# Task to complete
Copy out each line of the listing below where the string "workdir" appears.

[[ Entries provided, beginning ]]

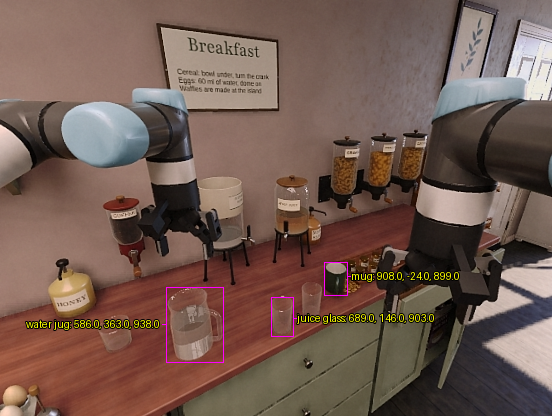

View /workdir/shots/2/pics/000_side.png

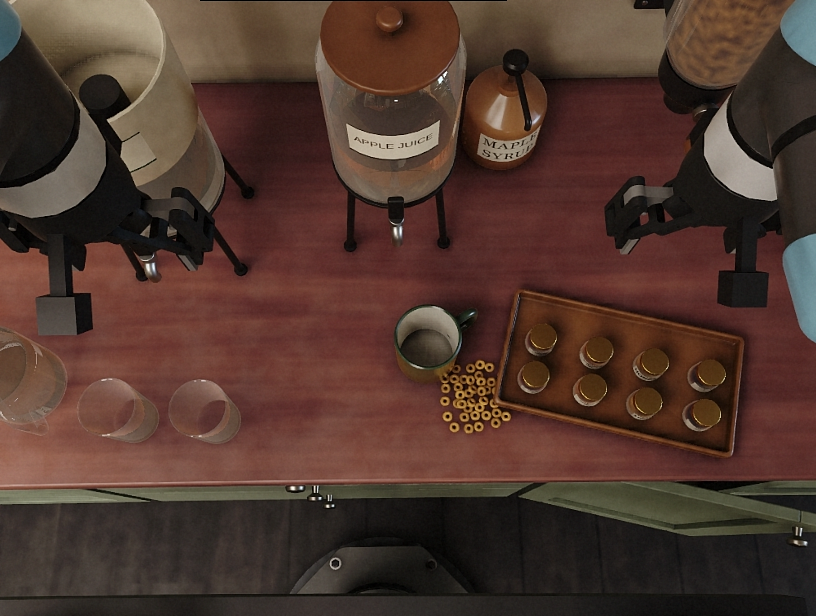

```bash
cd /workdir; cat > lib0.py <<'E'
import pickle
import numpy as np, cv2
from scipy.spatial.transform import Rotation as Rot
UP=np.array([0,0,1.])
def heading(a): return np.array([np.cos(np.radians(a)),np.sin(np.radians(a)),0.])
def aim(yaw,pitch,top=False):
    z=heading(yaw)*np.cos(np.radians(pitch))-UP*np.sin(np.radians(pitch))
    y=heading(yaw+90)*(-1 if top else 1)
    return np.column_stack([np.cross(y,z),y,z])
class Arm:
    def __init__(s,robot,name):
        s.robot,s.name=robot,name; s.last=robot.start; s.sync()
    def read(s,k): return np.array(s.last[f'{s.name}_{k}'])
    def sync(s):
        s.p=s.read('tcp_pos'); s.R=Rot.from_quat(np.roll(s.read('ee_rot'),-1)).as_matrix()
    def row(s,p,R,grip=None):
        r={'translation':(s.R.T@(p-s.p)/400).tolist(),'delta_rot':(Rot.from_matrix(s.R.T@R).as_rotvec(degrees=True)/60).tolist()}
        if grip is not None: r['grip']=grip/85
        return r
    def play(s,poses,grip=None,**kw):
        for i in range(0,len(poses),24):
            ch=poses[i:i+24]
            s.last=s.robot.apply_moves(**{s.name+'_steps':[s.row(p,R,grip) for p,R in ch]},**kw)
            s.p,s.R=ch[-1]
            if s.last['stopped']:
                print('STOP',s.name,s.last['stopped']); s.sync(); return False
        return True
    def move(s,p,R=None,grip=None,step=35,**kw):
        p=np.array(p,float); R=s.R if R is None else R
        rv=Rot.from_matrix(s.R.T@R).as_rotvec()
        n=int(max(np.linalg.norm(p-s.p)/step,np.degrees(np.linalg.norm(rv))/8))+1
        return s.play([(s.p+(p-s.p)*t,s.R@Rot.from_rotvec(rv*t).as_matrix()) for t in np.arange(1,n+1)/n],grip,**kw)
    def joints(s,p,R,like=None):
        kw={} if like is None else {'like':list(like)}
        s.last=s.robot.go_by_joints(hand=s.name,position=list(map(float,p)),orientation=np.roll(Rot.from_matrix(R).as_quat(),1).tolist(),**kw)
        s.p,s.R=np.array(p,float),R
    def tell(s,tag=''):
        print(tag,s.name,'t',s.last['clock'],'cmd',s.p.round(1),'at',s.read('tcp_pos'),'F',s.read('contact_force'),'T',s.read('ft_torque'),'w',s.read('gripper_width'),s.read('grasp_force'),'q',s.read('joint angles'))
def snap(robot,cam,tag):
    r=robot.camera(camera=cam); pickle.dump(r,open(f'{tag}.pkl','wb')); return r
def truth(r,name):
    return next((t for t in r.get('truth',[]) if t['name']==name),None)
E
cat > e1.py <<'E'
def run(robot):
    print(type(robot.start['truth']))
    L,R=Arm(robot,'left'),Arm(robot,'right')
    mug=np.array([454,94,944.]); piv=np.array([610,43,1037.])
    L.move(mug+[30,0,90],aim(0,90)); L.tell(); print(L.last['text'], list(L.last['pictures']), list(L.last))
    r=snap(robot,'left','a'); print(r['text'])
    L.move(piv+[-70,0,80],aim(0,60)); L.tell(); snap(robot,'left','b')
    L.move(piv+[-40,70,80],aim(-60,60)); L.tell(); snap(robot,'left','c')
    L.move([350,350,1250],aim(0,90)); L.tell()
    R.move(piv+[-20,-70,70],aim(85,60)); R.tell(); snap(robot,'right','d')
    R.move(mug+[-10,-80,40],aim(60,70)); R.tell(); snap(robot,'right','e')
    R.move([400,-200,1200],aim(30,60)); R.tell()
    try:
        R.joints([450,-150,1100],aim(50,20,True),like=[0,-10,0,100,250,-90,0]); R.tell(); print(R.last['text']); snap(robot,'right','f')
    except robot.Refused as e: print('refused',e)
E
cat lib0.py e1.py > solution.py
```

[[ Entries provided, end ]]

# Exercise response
View /workdir/shots/2/pics/000_side.png
cd /workdir; cat > lib0.py <<'E'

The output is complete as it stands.